The early bird gets the worm, and early adopters of Aptos got free tokens a.k.a. airdrops. Following its much-awaited launch, the Layer-1 blockchain company rewarded its early participants with free APT tokens.
The Aptos Foundation shared the airdrop news on 18 October via a series of tweets.
The foundation airdropped the tokens to users who completed an application for an Aptos Incentivized Testnet and to users who minted an APTOS: ZERO testnet NFT. As many as 110,235 eligible participants received 20 million APT tokens, according to the company. The airdropped tokens constitute 2% of APT’s initial total supply of 1 billion.
The airdrop was estimated to cost $200–$260 million based on market prices at the time.

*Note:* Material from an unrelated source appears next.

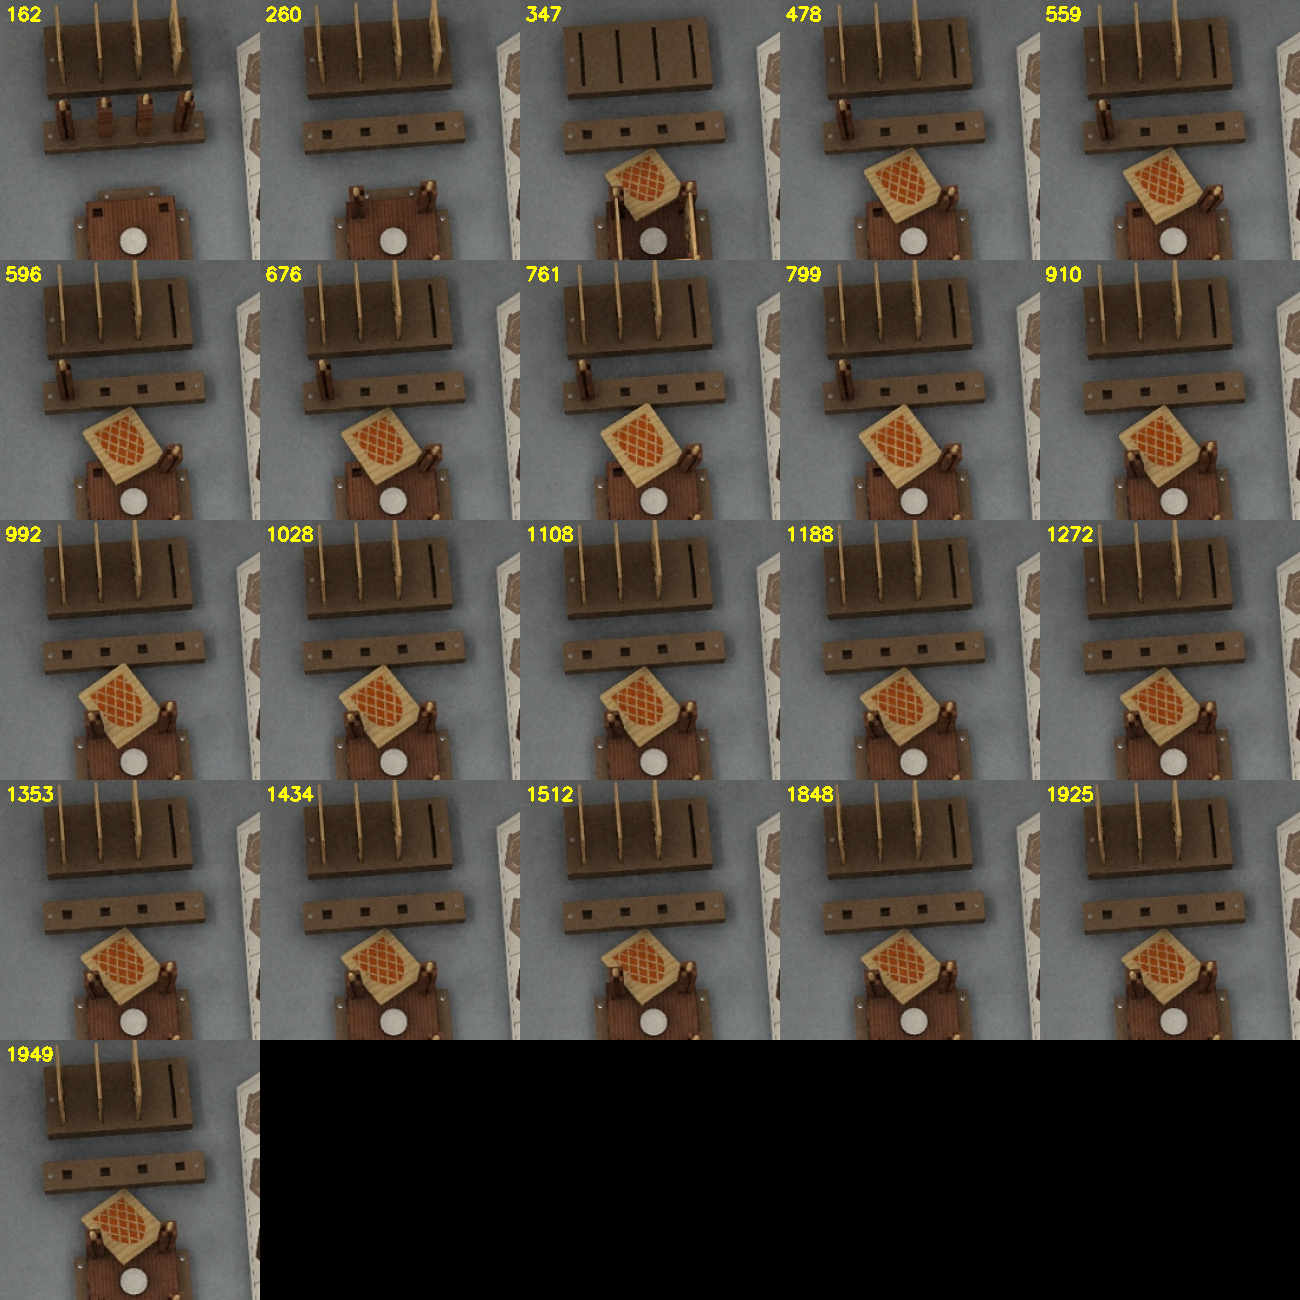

Aptos airdrop: The context
Aptos co-founders Mo Shaikh and Avery Ching, both former Meta employees, launched the blockchain on 18 October. The airdrop was launched a day later as part of a marketing strategy and was meant to show the community appreciation for its support.
Additionally, Aptos Foundation’s first airdrop came at a time when the project had been under significant scrutiny on Twitter. Several users, on social media platforms, criticized the coin for unclear tokenomics, inconsistent communications, and significantly lower transaction throughput than promised. (See the tweet below by popular crypto podcaster Cobie, for example.)
APT off to a sluggish start despite airdrop
Despite its much-anticipated arrival, token APT had a slow start on its first day of trading. Significant disparities have been noted between the numbers reported by different aggregators, but they all seem to be on the lower side. CoinGecko reveals that, at publishing time, APT’s price has dropped to $$7.54. The 24-hour trading volume is at $303,995,891. Binance data, on the other hand, suggests that APT’s value briefly spiked to as high as $59.39 before crashing to under $10.
After the release of the airdrop, the foundation was called out by WU blockchain, Asian crypto news provider, for airdropping APT tokens without an anti-Sybil attack system. The absence of this system, which is meant to help preventing a specific kind of attack, led to “some people getting a lot of tokens.” That led to selling pressure and the crash.